Apenas 69 días bastaron para quebrar al gobierno. Las salidas de Trinidad Steinert en Seguridad y Mara Sedini en la Segegob confirman la rápida caída del oficialismo. Frente a un rechazo ciudadano del 58% y la baja sostenida del Presidente en la encuesta Cadem, la prensa sale al rescate.

Las portadas del miércoles 20 de mayo evidenciaron una clara operación de protección. Los medios corporativos actúan como un partido político para sostener a una derecha sin equipos.
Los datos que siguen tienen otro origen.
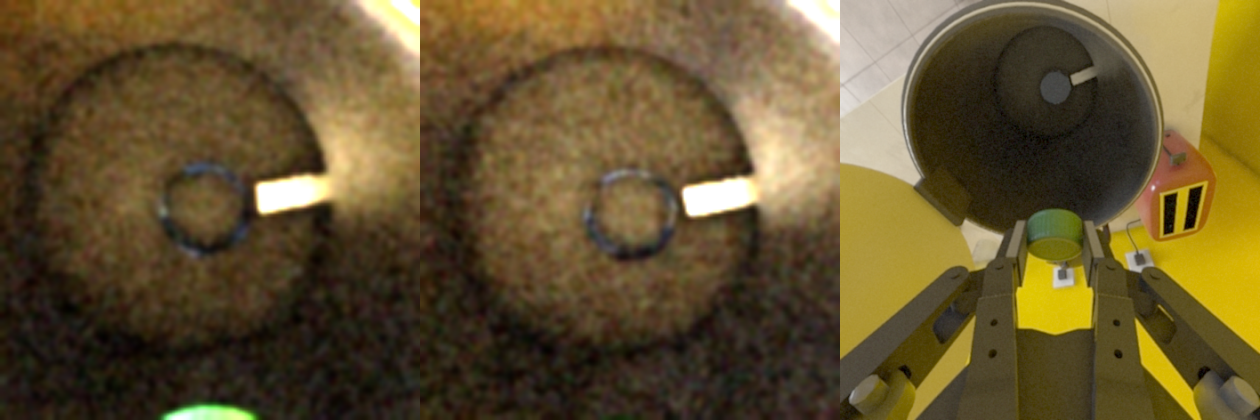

La ilusión de control y la falta de ministros

El Diario Financiero pone en su portada “Golpe de timón temprano” (portada, 20 de mayo). Esta frase marítima regala al Presidente una falsa imagen de autoridad frente a un desastre provocado por ellos mismos. Un verdadero cambio de rumbo exige tener un plan claro, algo ausente en este gobierno. Los medios alabaron la nueva idea de los “biministros” —con Claudio Alvarado y Louis de Grange asumiendo dos carteras cada uno—, pero entregar ministerios estratégicos a las mismas personas evidencia el naufragio.

La excusa del récord y la vocera silenciosa

La Tercera y El Mercurio dedican sus mayores esfuerzos a tratar esta crisis como una curiosidad histórica. Destacan al unísono el “cambio de gabinete más rápido desde el retorno a la democracia” (El Mercurio, p. A1; La Tercera, p. 4). Esta táctica funciona como una cortina de humo. Suman a esto un lenguaje tramposo: justifican el desastre hablando de “errores involuntarios” (Diario Financiero, p. 2).

Incluso, defienden al Presidente culpando al “diseño original del gabinete” (La Tercera, p. 4). Con esta maniobra, los diarios tapan el pésimo trabajo de Mara Sedini. La ex vocera demostró una incapacidad absoluta para entregar cualquier mensaje.

Sus apariciones públicas terminaban en silencios incómodos, huidas literales de la prensa para evitar preguntas y peleas inútiles con la oposición. Culpar a un “diseño” abstracto perdona esta inoperancia real.

El derrumbe de la gran promesa: Seguridad

El centro de esta crisis golpea el corazón de la derecha. El actual gobierno ganó la elección jurando orden y mano dura. El fracaso en el Ministerio de Seguridad deja en evidencia las mentiras, la manipulación mediática y la irresponsabilidad del populismo penal de Kast.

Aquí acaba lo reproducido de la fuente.